今になってどれだけ普段のアバンの目が、感情のないものだったか分かる。形ばかりが美しい微笑みだ。
 
「振られたんです」
 
ロカはまた驚く。そんな色気がこの友人にあったのか。
 
「振られたって、好きな子がいたのか。どんな子だ」
「綺麗な大人のひと」
「そ、そうか……」
「振られてわかったんです。本当に好きだったのに」
「うん、う、ん」
「いってしまった」
「そうか」
「どうしよう。ねえ、ロカ。私はどうしたらいいんでしょうね」
「どうしようって、どうすりゃいいんだ」
「わかりませんか」
「わかるかよ。

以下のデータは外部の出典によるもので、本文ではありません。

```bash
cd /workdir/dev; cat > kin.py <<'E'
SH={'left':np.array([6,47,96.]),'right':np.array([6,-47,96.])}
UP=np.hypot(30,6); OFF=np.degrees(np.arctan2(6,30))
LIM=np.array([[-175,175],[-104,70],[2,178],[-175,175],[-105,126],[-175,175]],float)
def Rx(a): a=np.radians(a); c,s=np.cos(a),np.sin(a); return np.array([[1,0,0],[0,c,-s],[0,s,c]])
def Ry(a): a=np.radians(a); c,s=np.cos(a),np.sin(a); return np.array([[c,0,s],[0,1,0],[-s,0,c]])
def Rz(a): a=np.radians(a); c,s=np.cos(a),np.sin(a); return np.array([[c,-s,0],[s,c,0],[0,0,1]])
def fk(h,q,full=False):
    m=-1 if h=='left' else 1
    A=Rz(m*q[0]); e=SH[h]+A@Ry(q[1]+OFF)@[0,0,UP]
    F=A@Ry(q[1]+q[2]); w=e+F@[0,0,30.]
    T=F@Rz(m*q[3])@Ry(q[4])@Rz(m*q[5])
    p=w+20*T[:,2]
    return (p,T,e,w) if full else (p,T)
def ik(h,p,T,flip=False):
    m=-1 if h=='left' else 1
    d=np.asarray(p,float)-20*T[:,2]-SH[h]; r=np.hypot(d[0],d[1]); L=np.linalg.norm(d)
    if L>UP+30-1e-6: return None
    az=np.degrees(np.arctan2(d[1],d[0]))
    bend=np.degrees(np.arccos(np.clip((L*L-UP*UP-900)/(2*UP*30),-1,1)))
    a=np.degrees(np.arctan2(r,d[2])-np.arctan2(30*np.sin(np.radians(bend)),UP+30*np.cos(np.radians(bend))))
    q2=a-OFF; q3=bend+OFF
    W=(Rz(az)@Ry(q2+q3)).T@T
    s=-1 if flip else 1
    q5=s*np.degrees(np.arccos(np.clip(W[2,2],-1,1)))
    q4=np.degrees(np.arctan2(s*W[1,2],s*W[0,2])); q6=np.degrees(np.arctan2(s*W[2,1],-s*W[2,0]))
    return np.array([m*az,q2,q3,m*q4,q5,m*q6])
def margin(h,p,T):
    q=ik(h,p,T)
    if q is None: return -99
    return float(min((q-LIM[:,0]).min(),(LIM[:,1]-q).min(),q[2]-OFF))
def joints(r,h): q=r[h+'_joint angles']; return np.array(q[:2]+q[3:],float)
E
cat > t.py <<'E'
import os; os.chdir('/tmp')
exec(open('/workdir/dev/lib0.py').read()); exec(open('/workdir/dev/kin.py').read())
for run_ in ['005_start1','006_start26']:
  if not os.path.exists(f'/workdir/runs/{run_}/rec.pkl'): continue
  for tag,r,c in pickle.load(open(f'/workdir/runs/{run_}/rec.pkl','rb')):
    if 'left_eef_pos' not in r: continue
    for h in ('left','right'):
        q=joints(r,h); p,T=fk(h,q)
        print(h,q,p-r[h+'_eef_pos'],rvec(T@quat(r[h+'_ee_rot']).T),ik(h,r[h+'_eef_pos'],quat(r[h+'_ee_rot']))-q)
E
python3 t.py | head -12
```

俺だって女の子とまともに付き合ったことねーんだよ」
「私もです」
「……おう」
「さよならって、言わなくてはいけなかったのに……言えなかった」
「……しかたないだろ」
「だってもう言えないのに」
「さよなら出来ないから、言えないんだろ。無理に言うことないさ」
「だって」
「だって、じゃない」
 
ぐい、とアバンの凍えた腕をひっぱり、ロカは官舎へと引きずって入った。
 
「いいんだよ」
 
今日はノロケでも愚痴でもきいてやる、俺様はやさしいからな。照れ隠しにか、乱暴にいいはなつロカに、アバンは顔を上げずひきずられるにまかせて頷く。
 
「……ありがとう」
 
勝手知ったアバンの部屋に押し入りながら聞こえた言葉に、ロカは何に対してかがわからず返事をしなかった。
明日は雪がつもったらいい、ぼんやりとロカは思う。
 
 
 
 
それから半年ほどたった頃、カールはハドラーと名乗る魔王の出現に揺れた。